Durante l’evento, è stato presentato anche il VC Index, realizzato da Growth Capital in collaborazione con Italian Tech Alliance. Si tratta di un indicatore su scala da 1 a 10 calcolato a cadenza semestrale e che fornisce un’indicazione sullo stadio di sviluppo dell’ecosistema VC in Italia e sul sentiment dei suoi attori. L’index è costruito considerando input quantitativi, da analisi dei dati di mercato, e qualitativi, forniti da operatori del VC (startup e investitori) sulla base del sentiment della situazione attuale e prospettica. Il VC Index è sceso a 4,2 su 10, segnando il valore più basso dall’avvio del monitoraggio. Il calo è attribuito in particolare al peggioramento delle aspettative di exit e alla difficoltà di raccolta presso gli investitori istituzionali.

Dinamiche europee e confronti

Nel confronto con il primo trimestre dell’anno, si osserva una contrazione sia nell’ammontare complessivo sia nel numero di round Serie A. Complessivamente, nel primo semestre 2025 l’Italia ha registrato 210 round per un totale di 545 milioni di euro, in linea con la media semestrale degli ultimi tre anni se si escludono i mega round.

“L’Italia mantiene ai massimi livelli il numero dei round ma non ha ancora avuto quest’anno aumenti di capitale superiori ai 25 milioni di Euro. Prevediamo invece che questi diventino più frequenti nel secondo semestre, portando il 2025 a essere l’anno con il maggior numero di round e l’ammontare investito più alto senza mega round. Nonostante le difficoltà ed il sentiment ai minimi storici registrato dal VC Index, c’è un ottimismo cauto per il dispiegamento di nuovo capitale, grazie al numero costante di nuovi fondi annunciati e al potenziale aumento dei round Serie B, derivanti dalla solida pipeline di oltre 150 Serie A del triennio 2022-2024.” commenta Fabio Mondini de Focatiis, Founding Partner di Growth Capital.
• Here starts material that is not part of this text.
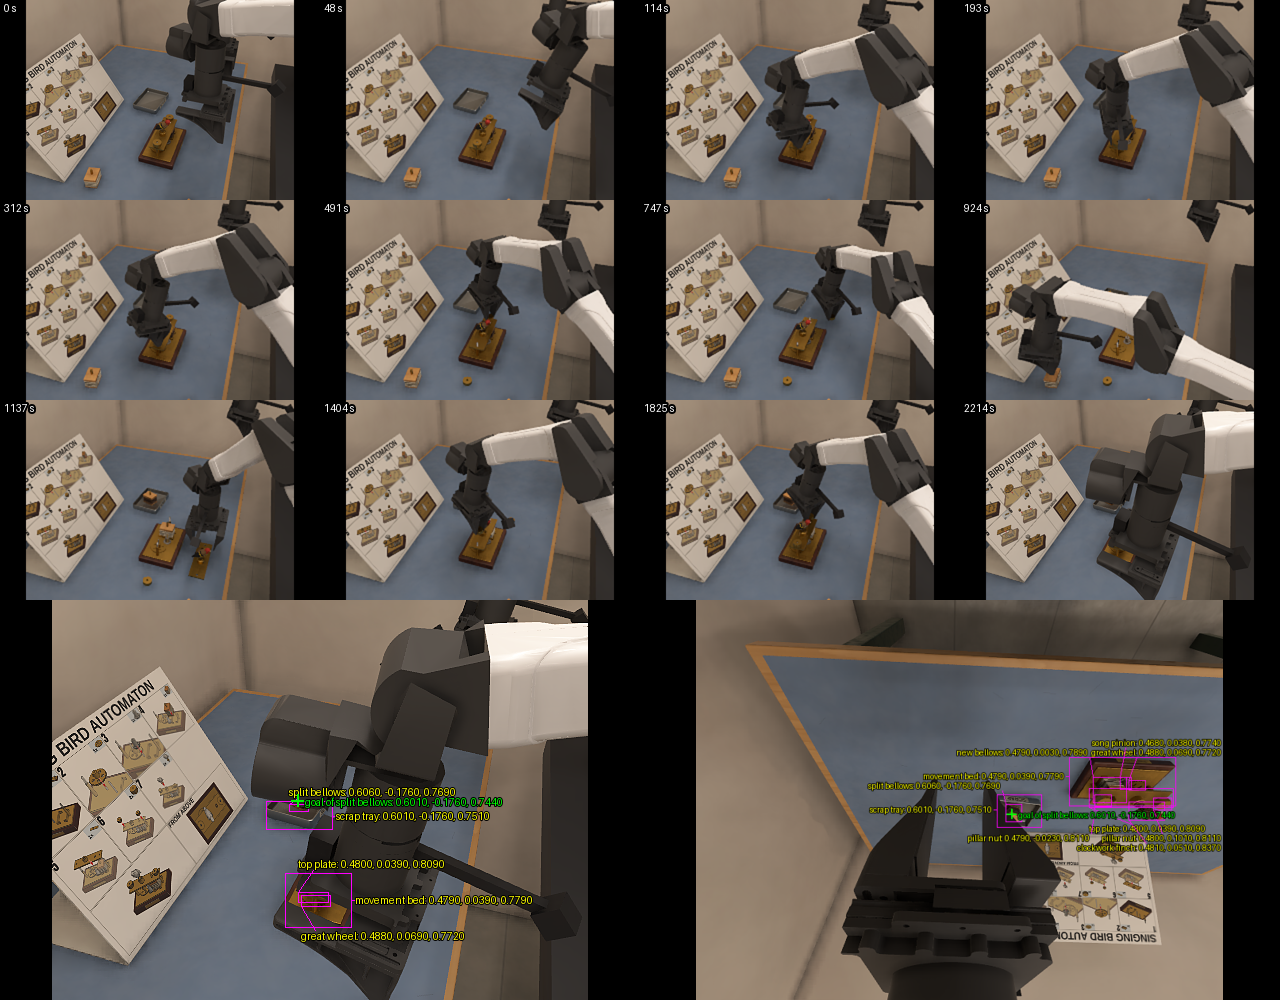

A livello europeo, nel secondo trimestre sono stati raccolti 14 miliardi di euro in 2.490 round, con un calo del 13% rispetto al trimestre precedente. Con 29 miliardi di euro raccolti in 5.362 round, il primo semestre del 2025 continua a mostrare stabilità rispetto al 2024, sia in termini di ammontare investito che di numero di round. Guardando ai singoli paesi, nel primo semestre del 2025, gli ecosistemi VC di Regno Unito e Francia stanno rallentando il ritmo rispetto all’anno scorso. Al contrario, la Spagna ha registrato una buona partenza, soprattutto in termini di ammontare investito.